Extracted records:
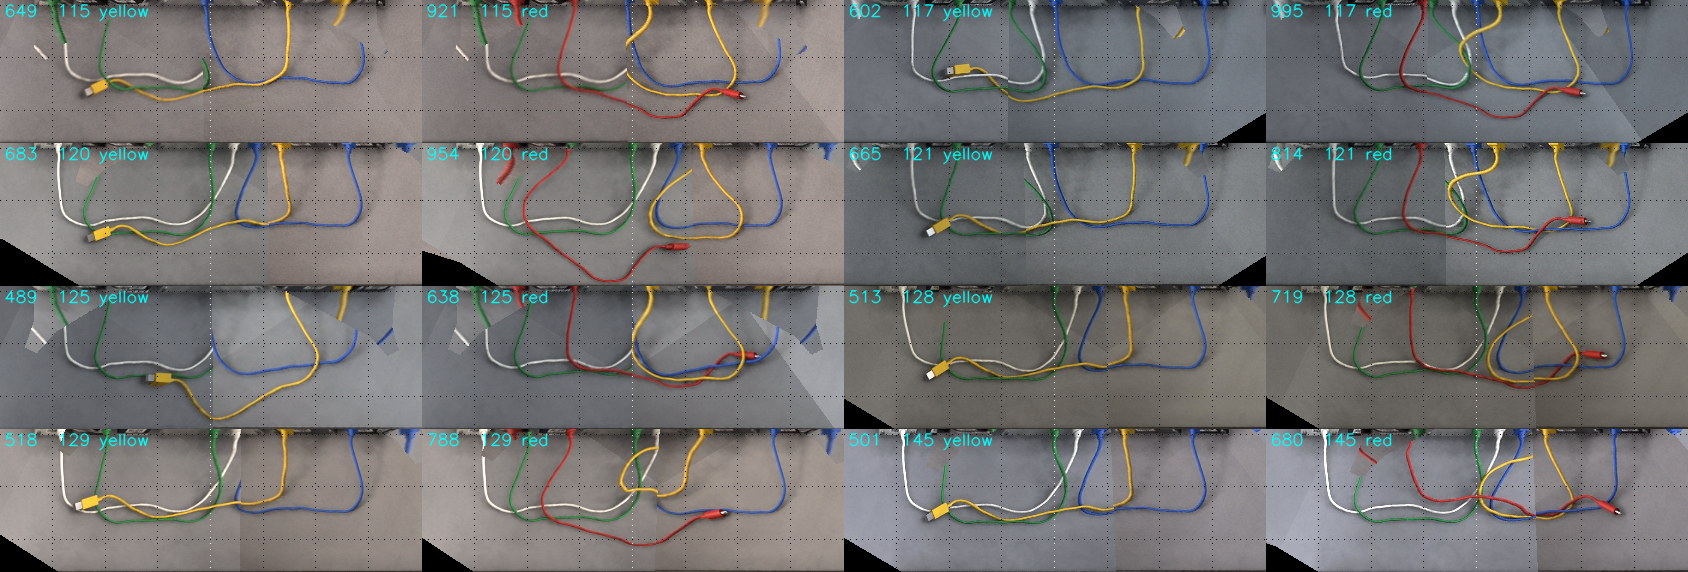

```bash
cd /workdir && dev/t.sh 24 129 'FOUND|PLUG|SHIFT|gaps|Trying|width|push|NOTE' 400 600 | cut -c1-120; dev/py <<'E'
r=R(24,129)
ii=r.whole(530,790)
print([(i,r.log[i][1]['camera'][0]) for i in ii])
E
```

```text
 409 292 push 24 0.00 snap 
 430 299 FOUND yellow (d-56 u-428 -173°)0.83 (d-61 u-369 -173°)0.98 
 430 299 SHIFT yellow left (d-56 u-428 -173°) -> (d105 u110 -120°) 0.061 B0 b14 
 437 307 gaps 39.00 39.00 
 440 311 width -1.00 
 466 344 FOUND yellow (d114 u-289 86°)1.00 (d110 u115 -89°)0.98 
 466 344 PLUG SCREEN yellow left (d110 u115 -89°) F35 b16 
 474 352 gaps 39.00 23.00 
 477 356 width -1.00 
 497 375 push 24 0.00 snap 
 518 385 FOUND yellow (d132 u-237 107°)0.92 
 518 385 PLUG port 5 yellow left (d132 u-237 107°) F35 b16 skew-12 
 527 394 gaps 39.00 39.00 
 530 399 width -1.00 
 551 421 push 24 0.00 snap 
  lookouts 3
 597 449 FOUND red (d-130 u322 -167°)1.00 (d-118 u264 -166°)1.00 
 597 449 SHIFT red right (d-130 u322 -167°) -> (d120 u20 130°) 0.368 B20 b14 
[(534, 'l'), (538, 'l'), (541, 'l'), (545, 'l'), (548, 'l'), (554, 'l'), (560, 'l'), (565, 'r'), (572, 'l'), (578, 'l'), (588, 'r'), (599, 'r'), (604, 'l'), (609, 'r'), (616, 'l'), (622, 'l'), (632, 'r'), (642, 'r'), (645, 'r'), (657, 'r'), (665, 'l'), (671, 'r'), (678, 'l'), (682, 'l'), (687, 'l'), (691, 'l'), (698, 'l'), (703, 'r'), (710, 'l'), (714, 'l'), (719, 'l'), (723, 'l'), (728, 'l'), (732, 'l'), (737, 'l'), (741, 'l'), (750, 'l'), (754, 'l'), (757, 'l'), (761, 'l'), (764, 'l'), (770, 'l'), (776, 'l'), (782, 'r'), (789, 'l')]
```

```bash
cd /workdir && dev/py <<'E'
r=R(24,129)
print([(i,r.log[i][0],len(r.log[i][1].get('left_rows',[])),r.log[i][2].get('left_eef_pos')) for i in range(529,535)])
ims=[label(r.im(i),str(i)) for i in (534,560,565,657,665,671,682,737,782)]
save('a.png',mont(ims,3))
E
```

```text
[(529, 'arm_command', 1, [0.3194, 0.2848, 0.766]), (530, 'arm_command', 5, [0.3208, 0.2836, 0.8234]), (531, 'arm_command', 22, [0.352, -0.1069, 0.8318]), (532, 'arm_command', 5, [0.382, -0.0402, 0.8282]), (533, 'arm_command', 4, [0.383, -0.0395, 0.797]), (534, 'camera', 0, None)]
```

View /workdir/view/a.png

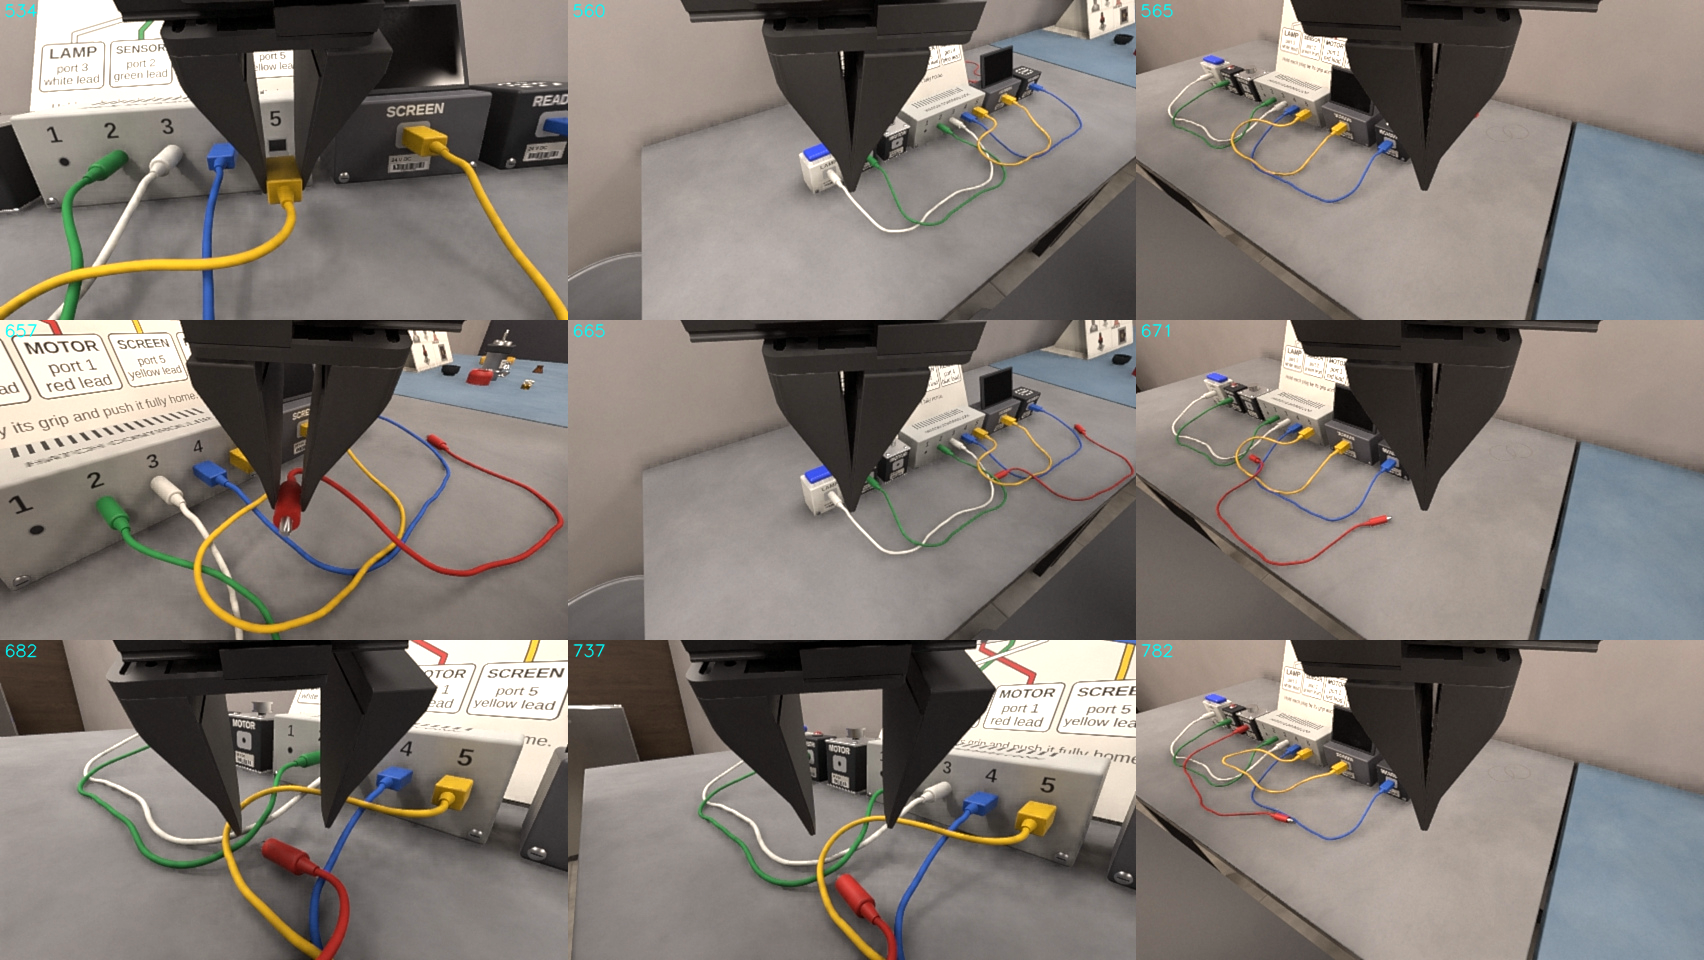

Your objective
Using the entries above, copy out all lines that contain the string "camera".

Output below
print([(i,r.log[i][1]['camera'][0]) for i in ii])
[(529, 'arm_command', 1, [0.3194, 0.2848, 0.766]), (530, 'arm_command', 5, [0.3208, 0.2836, 0.8234]), (531, 'arm_command', 22, [0.352, -0.1069, 0.8318]), (532, 'arm_command', 5, [0.382, -0.0402, 0.8282]), (533, 'arm_command', 4, [0.383, -0.0395, 0.797]), (534, 'camera', 0, None)]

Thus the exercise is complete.